I think that's what happens when I smoke the bar when milling. Something causes the chain the get dinged up on one side but not the other. Usually that's the right hand cutters on my mill setup, probably because they hit something on the side of the log facing away from me while milling.
 
I'm still sticking with my theory. Most time, crooked cutting is due to wear on the other side of the chain. Drive links get worn and thinner, under side of teeth and tie straps where it slides on bar get rounded, chain gets sloppy in the bar and it won't stay upright.

That sounds plausible, but my experience is that you can always fix crooked cutting with a round file and a flat file.

Happily, your theory is measurable! Measure the gauge of your worn drive teeth with calipers, and measure the flatness of the bottom with a straightedge and close up pictures.
 
Thanks for the Carteton link,
(broken link removed to http://www.azwoodturners.org/wood/wp-content/uploads/2019/03/Carlton-Chain-sharpening-Complete-Book.pdf)
So that’s how a saw chain works. You’re never too old to learn. It’s not like I haven’t filed a chain or cut any wood. My first saw, 49 years ago, was a Homelite then a Partner R17 and an R20 followed by a couple of Husqvanas, Rancher 55 and a 323. I’ve logged our former 70 acre wood lot, worked a stint for small operation cutting logs and four foot softwood pulp, cleared house house and garden sites and of course firewood. I’m sure I’ve made and worked through all the mistakes the Carleton article shows but somehow came to maintain a well cutting saw. Still, knowing how that tooth pivots and lifts into the cut make the rest of the info make so much sense. From what Carleton says I might have to be more precise if I had an XP model with the higher rpms. Buying my first chisel chain the advice I got and followed was ‘file up a little from straight across’. Carleton recommends 10 degrees. I’m wondering how many do this.
 
Thanks for the Carteton link,
(broken link removed to http://www.azwoodturners.org/wood/wp-content/uploads/2019/03/Carlton-Chain-sharpening-Complete-Book.pdf)
So that’s how a saw chain works. You’re never too old to learn. It’s not like I haven’t filed a chain or cut any wood. My first saw, 49 years ago, was a Homelite then a Partner R17 and an R20 followed by a couple of Husqvanas, Rancher 55 and a 323. I’ve logged our former 70 acre wood lot, worked a stint for small operation cutting logs and four foot softwood pulp, cleared house house and garden sites and of course firewood. I’m sure I’ve made and worked through all the mistakes the Carleton article shows but somehow came to maintain a well cutting saw.
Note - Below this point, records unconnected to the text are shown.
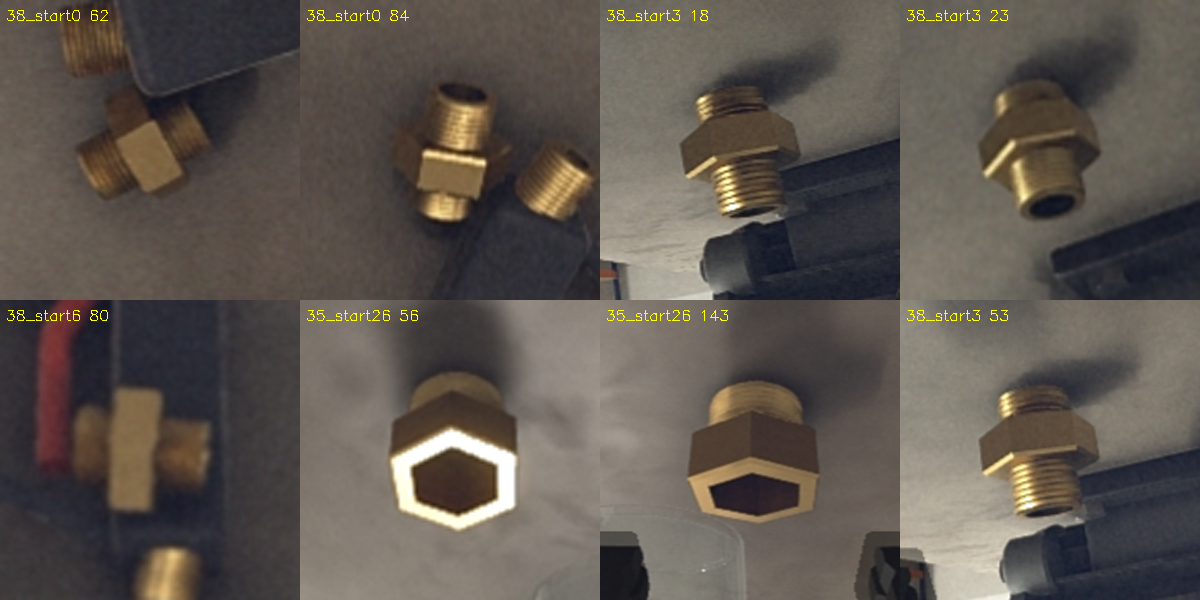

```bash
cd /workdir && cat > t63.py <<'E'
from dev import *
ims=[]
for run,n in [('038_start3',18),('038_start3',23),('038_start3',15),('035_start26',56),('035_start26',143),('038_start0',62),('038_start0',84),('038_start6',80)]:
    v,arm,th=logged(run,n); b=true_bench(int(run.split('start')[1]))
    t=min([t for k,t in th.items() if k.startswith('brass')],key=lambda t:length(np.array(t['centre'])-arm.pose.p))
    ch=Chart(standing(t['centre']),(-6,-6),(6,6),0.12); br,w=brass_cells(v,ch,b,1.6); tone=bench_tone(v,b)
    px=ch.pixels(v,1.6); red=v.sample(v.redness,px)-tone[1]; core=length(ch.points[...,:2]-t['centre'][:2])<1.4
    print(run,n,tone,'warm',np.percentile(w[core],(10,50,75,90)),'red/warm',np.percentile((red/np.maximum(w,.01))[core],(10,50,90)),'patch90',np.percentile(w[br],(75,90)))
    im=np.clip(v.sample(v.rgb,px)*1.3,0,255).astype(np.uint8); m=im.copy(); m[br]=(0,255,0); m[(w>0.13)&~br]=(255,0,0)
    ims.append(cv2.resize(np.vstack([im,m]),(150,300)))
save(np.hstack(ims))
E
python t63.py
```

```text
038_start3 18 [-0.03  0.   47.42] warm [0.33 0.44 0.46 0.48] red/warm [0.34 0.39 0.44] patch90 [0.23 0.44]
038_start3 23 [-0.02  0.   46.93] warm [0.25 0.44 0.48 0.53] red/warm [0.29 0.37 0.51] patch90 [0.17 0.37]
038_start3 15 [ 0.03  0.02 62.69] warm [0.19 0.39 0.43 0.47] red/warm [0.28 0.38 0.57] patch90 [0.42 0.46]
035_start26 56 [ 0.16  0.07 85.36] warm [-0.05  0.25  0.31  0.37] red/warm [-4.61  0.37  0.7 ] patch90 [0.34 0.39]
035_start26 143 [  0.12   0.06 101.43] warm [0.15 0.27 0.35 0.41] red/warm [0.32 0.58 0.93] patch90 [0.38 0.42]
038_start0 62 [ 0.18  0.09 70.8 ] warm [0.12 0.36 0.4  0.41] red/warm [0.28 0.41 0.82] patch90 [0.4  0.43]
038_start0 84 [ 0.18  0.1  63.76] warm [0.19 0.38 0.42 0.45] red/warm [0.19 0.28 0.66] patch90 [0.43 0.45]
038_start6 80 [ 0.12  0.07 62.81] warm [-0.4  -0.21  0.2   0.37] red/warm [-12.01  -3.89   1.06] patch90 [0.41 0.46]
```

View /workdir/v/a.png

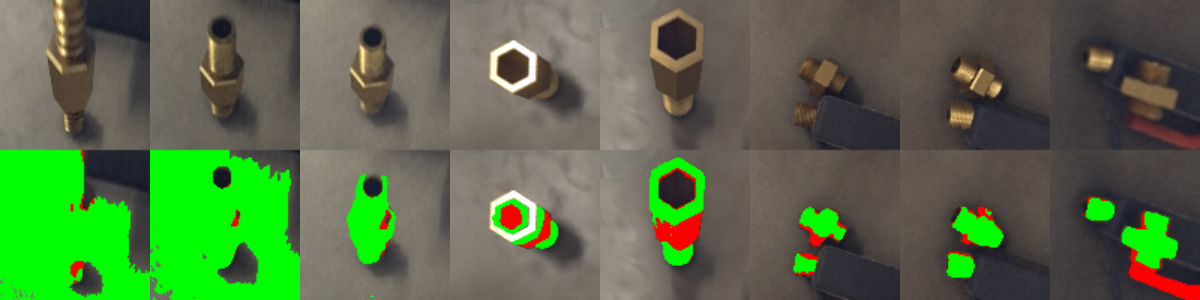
Still, knowing how that tooth pivots and lifts into the cut make the rest of the info make so much sense. From what Carleton says I might have to be more precise if I had an XP model with the higher rpms. Buying my first chisel chain the advice I got and followed was ‘file up a little from straight across’. Carleton recommends 10 degrees. I’m wondering how many do this.
Good filing guides, like the Stihl/Pferd 2-N-1 or even the dinky Husqvarna/Oregon guides, have a way to try and help the user get the desired 10 degrees upward angle. On my Granberg jigs I can set the angles to whatever I want in the X and Y axis with a round file or grinder. With a three angle file on the Granberg file jig I can also set the Z angle for a square ground chain, but I don't have the right tools or desire to fiddle with square ground chain.